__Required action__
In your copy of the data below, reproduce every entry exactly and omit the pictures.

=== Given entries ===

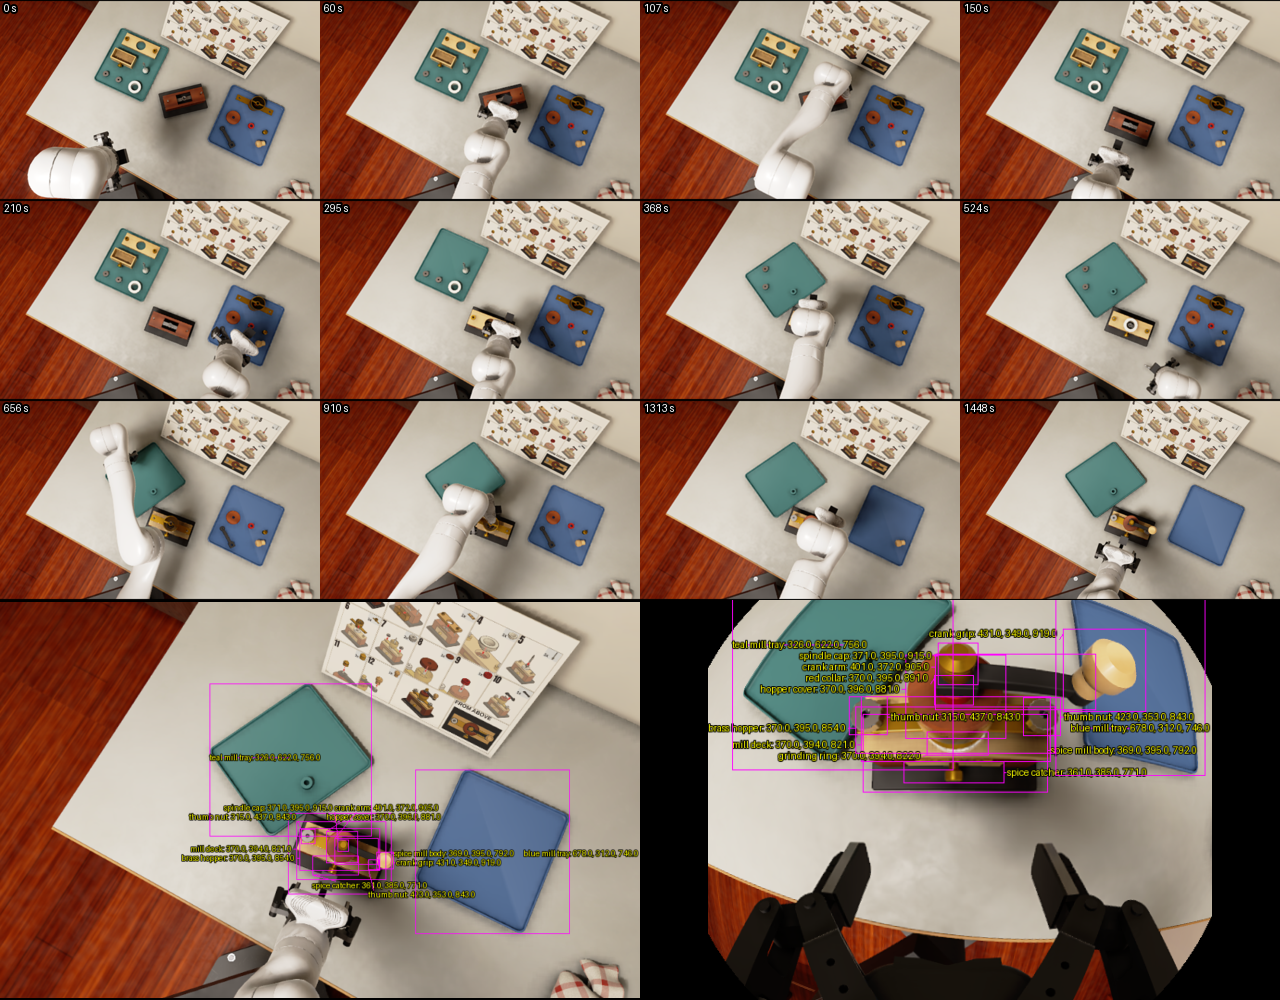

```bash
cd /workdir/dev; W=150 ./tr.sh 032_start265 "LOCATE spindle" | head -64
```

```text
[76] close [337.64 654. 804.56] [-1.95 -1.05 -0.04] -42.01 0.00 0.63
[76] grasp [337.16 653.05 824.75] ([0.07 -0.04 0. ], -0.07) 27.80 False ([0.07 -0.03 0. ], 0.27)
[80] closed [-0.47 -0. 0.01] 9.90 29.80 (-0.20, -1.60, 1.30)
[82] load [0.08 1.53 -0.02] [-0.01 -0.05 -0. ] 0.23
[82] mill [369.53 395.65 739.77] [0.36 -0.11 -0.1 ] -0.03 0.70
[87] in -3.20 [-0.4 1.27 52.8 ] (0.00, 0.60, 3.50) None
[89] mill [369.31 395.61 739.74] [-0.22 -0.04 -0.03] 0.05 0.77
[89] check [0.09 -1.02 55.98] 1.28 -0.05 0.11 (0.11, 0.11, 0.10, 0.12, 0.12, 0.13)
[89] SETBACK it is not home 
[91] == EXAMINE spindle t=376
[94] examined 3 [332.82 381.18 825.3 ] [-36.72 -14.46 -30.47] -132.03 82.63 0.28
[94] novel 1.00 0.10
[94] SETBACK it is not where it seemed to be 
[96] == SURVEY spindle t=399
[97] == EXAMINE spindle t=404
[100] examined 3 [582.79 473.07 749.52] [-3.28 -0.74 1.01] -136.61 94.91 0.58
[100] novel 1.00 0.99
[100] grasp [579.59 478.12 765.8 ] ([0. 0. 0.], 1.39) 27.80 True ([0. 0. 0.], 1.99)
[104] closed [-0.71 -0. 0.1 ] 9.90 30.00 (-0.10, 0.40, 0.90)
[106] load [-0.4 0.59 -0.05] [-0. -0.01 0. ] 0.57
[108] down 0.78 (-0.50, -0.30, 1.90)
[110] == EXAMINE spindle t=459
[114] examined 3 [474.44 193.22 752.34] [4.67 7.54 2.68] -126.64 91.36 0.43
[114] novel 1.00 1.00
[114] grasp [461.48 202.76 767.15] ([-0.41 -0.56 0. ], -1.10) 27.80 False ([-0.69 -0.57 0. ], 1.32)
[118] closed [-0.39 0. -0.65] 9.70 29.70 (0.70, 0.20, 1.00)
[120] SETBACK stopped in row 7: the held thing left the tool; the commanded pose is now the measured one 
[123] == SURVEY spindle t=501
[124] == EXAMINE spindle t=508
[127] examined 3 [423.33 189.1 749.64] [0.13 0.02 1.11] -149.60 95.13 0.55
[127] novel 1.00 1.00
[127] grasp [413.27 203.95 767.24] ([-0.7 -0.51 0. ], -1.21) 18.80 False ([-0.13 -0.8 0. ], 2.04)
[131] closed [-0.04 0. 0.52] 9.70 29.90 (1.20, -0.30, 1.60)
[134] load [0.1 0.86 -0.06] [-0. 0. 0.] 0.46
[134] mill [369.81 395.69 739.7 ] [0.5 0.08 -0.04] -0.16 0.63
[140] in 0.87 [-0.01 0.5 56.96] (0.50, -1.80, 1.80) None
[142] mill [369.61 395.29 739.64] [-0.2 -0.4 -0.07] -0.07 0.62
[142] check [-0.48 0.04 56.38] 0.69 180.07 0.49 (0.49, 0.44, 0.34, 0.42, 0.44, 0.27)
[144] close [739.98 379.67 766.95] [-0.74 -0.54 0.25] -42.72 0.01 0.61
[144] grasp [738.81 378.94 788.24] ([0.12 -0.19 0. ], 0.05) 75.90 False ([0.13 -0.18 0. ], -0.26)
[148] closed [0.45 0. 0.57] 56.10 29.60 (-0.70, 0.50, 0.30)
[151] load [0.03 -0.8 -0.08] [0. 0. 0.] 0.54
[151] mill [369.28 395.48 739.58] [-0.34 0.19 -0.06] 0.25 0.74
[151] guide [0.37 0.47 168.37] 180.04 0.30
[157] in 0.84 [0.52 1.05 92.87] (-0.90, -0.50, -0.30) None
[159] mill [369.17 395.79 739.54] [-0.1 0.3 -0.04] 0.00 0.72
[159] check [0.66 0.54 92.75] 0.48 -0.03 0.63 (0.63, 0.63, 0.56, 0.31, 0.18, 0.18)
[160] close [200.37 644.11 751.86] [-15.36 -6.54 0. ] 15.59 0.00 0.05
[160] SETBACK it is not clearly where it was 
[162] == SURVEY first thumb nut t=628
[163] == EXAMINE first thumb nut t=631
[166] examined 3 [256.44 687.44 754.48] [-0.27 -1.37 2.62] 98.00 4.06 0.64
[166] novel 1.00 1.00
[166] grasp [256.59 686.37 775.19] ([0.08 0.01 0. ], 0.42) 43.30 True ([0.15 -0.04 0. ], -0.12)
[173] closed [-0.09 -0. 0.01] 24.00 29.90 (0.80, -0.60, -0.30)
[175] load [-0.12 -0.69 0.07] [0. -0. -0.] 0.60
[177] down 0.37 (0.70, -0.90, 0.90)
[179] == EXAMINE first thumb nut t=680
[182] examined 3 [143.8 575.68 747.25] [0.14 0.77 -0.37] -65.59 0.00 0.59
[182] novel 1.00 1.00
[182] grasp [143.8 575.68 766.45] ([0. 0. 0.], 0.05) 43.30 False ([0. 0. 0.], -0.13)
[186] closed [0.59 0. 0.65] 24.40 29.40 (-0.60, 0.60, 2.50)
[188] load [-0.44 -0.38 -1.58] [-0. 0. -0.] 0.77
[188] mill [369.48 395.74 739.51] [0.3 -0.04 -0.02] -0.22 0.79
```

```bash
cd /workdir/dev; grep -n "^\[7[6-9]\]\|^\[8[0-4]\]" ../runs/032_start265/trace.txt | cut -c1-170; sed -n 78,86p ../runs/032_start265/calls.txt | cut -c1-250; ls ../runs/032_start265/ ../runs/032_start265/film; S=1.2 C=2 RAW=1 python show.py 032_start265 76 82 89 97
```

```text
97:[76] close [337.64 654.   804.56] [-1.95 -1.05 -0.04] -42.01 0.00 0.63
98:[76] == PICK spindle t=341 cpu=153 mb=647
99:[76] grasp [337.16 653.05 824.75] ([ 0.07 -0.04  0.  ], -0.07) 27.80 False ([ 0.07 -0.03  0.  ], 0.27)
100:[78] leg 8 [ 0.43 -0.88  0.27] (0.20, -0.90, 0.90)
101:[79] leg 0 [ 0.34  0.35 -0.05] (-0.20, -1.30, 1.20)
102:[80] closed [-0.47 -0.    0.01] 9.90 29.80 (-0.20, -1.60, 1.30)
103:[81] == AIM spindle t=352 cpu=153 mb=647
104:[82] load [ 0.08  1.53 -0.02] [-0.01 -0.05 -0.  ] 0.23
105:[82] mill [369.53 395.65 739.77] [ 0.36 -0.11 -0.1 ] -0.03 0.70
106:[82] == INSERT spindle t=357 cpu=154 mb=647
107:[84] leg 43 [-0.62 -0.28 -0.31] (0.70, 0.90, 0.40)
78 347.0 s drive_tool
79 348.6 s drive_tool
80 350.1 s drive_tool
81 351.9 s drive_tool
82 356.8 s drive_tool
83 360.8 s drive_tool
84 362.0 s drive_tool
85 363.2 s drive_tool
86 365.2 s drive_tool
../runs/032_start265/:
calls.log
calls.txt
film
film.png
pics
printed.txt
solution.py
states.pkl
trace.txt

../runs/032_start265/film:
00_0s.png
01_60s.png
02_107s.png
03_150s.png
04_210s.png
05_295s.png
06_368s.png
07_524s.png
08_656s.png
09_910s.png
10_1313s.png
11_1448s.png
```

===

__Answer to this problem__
```bash
cd /workdir/dev; W=150 ./tr.sh 032_start265 "LOCATE spindle" | head -64
```

```text
[76] close [337.64 654. 804.56] [-1.95 -1.05 -0.04] -42.01 0.00 0.63
[76] grasp [337.16 653.05 824.75] ([0.07 -0.04 0. ], -0.07) 27.80 False ([0.07 -0.03 0. ], 0.27)
[80] closed [-0.47 -0. 0.01] 9.90 29.80 (-0.20, -1.60, 1.30)
[82] load [0.08 1.53 -0.02] [-0.01 -0.05 -0. ] 0.23
[82] mill [369.53 395.65 739.77] [0.36 -0.11 -0.1 ] -0.03 0.70
[87] in -3.20 [-0.4 1.27 52.8 ] (0.00, 0.60, 3.50) None
[89] mill [369.31 395.61 739.74] [-0.22 -0.04 -0.03] 0.05 0.77
[89] check [0.09 -1.02 55.98] 1.28 -0.05 0.11 (0.11, 0.11, 0.10, 0.12, 0.12, 0.13)
[89] SETBACK it is not home 
[91] == EXAMINE spindle t=376
[94] examined 3 [332.82 381.18 825.3 ] [-36.72 -14.46 -30.47] -132.03 82.63 0.28
[94] novel 1.00 0.10
[94] SETBACK it is not where it seemed to be 
[96] == SURVEY spindle t=399
[97] == EXAMINE spindle t=404
[100] examined 3 [582.79 473.07 749.52] [-3.28 -0.74 1.01] -136.61 94.91 0.58
[100] novel 1.00 0.99
[100] grasp [579.59 478.12 765.8 ] ([0. 0. 0.], 1.39) 27.80 True ([0. 0. 0.], 1.99)
[104] closed [-0.71 -0. 0.1 ] 9.90 30.00 (-0.10, 0.40, 0.90)
[106] load [-0.4 0.59 -0.05] [-0. -0.01 0. ] 0.57
[108] down 0.78 (-0.50, -0.30, 1.90)
[110] == EXAMINE spindle t=459
[114] examined 3 [474.44 193.22 752.34] [4.67 7.54 2.68] -126.64 91.36 0.43
[114] novel 1.00 1.00
[114] grasp [461.48 202.76 767.15] ([-0.41 -0.56 0. ], -1.10) 27.80 False ([-0.69 -0.57 0. ], 1.32)
[118] closed [-0.39 0. -0.65] 9.70 29.70 (0.70, 0.20, 1.00)
[120] SETBACK stopped in row 7: the held thing left the tool; the commanded pose is now the measured one 
[123] == SURVEY spindle t=501
[124] == EXAMINE spindle t=508
[127] examined 3 [423.33 189.1 749.64] [0.13 0.02 1.11] -149.60 95.13 0.55
[127] novel 1.00 1.00
[127] grasp [413.27 203.95 767.24] ([-0.7 -0.51 0. ], -1.21) 18.80 False ([-0.13 -0.8 0. ], 2.04)
[131] closed [-0.04 0. 0.52] 9.70 29.90 (1.20, -0.30, 1.60)
[134] load [0.1 0.86 -0.06] [-0. 0. 0.] 0.46
[134] mill [369.81 395.69 739.7 ] [0.5 0.08 -0.04] -0.16 0.63
[140] in 0.87 [-0.01 0.5 56.96] (0.50, -1.80, 1.80) None
[142] mill [369.61 395.29 739.64] [-0.2 -0.4 -0.07] -0.07 0.62
[142] check [-0.48 0.04 56.38] 0.69 180.07 0.49 (0.49, 0.44, 0.34, 0.42, 0.44, 0.27)
[144] close [739.98 379.67 766.95] [-0.74 -0.54 0.25] -42.72 0.01 0.61
[144] grasp [738.81 378.94 788.24] ([0.12 -0.19 0. ], 0.05) 75.90 False ([0.13 -0.18 0. ], -0.26)
[148] closed [0.45 0. 0.57] 56.10 29.60 (-0.70, 0.50, 0.30)
[151] load [0.03 -0.8 -0.08] [0. 0. 0.] 0.54
[151] mill [369.28 395.48 739.58] [-0.34 0.19 -0.06] 0.25 0.74
[151] guide [0.37 0.47 168.37] 180.04 0.30
[157] in 0.84 [0.52 1.05 92.87] (-0.90, -0.50, -0.30) None
[159] mill [369.17 395.79 739.54] [-0.1 0.3 -0.04] 0.00 0.72
[159] check [0.66 0.54 92.75] 0.48 -0.03 0.63 (0.63, 0.63, 0.56, 0.31, 0.18, 0.18)
[160] close [200.37 644.11 751.86] [-15.36 -6.54 0. ] 15.59 0.00 0.05
[160] SETBACK it is not clearly where it was 
[162] == SURVEY first thumb nut t=628
[163] == EXAMINE first thumb nut t=631
[166] examined 3 [256.44 687.44 754.48] [-0.27 -1.37 2.62] 98.00 4.06 0.64
[166] novel 1.00 1.00
[166] grasp [256.59 686.37 775.19] ([0.08 0.01 0. ], 0.42) 43.30 True ([0.15 -0.04 0. ], -0.12)
[173] closed [-0.09 -0. 0.01] 24.00 29.90 (0.80, -0.60, -0.30)
[175] load [-0.12 -0.69 0.07] [0. -0. -0.] 0.60
[177] down 0.37 (0.70, -0.90, 0.90)
[179] == EXAMINE first thumb nut t=680
[182] examined 3 [143.8 575.68 747.25] [0.14 0.77 -0.37] -65.59 0.00 0.59
[182] novel 1.00 1.00
[182] grasp [143.8 575.68 766.45] ([0. 0. 0.], 0.05) 43.30 False ([0. 0. 0.], -0.13)
[186] closed [0.59 0. 0.65] 24.40 29.40 (-0.60, 0.60, 2.50)
[188] load [-0.44 -0.38 -1.58] [-0. 0. -0.] 0.77
[188] mill [369.48 395.74 739.51] [0.3 -0.04 -0.02] -0.22 0.79
```

```bash
cd /workdir/dev; grep -n "^\[7[6-9]\]\|^\[8[0-4]\]" ../runs/032_start265/trace.txt | cut -c1-170; sed -n 78,86p ../runs/032_start265/calls.txt | cut -c1-250; ls ../runs/032_start265/ ../runs/032_start265/film; S=1.2 C=2 RAW=1 python show.py 032_start265 76 82 89 97
```

```text
97:[76] close [337.64 654.   804.56] [-1.95 -1.05 -0.04] -42.01 0.00 0.63
98:[76] == PICK spindle t=341 cpu=153 mb=647
99:[76] grasp [337.16 653.05 824.75] ([ 0.07 -0.04  0.  ], -0.07) 27.80 False ([ 0.07 -0.03  0.  ], 0.27)
100:[78] leg 8 [ 0.43 -0.88  0.27] (0.20, -0.90, 0.90)
101:[79] leg 0 [ 0.34  0.35 -0.05] (-0.20, -1.30, 1.20)
102:[80] closed [-0.47 -0.    0.01] 9.90 29.80 (-0.20, -1.60, 1.30)
103:[81] == AIM spindle t=352 cpu=153 mb=647
104:[82] load [ 0.08  1.53 -0.02] [-0.01 -0.05 -0.  ] 0.23
105:[82] mill [369.53 395.65 739.77] [ 0.36 -0.11 -0.1 ] -0.03 0.70
106:[82] == INSERT spindle t=357 cpu=154 mb=647
107:[84] leg 43 [-0.62 -0.28 -0.31] (0.70, 0.90, 0.40)
78 347.0 s drive_tool
79 348.6 s drive_tool
80 350.1 s drive_tool
81 351.9 s drive_tool
82 356.8 s drive_tool
83 360.8 s drive_tool
84 362.0 s drive_tool
85 363.2 s drive_tool
86 365.2 s drive_tool
../runs/032_start265/:
calls.log
calls.txt
film
film.png
pics
printed.txt
solution.py
states.pkl
trace.txt

../runs/032_start265/film:
00_0s.png
01_60s.png
02_107s.png
03_150s.png
04_210s.png
05_295s.png
06_368s.png
07_524s.png
08_656s.png
09_910s.png
10_1313s.png
11_1448s.png
```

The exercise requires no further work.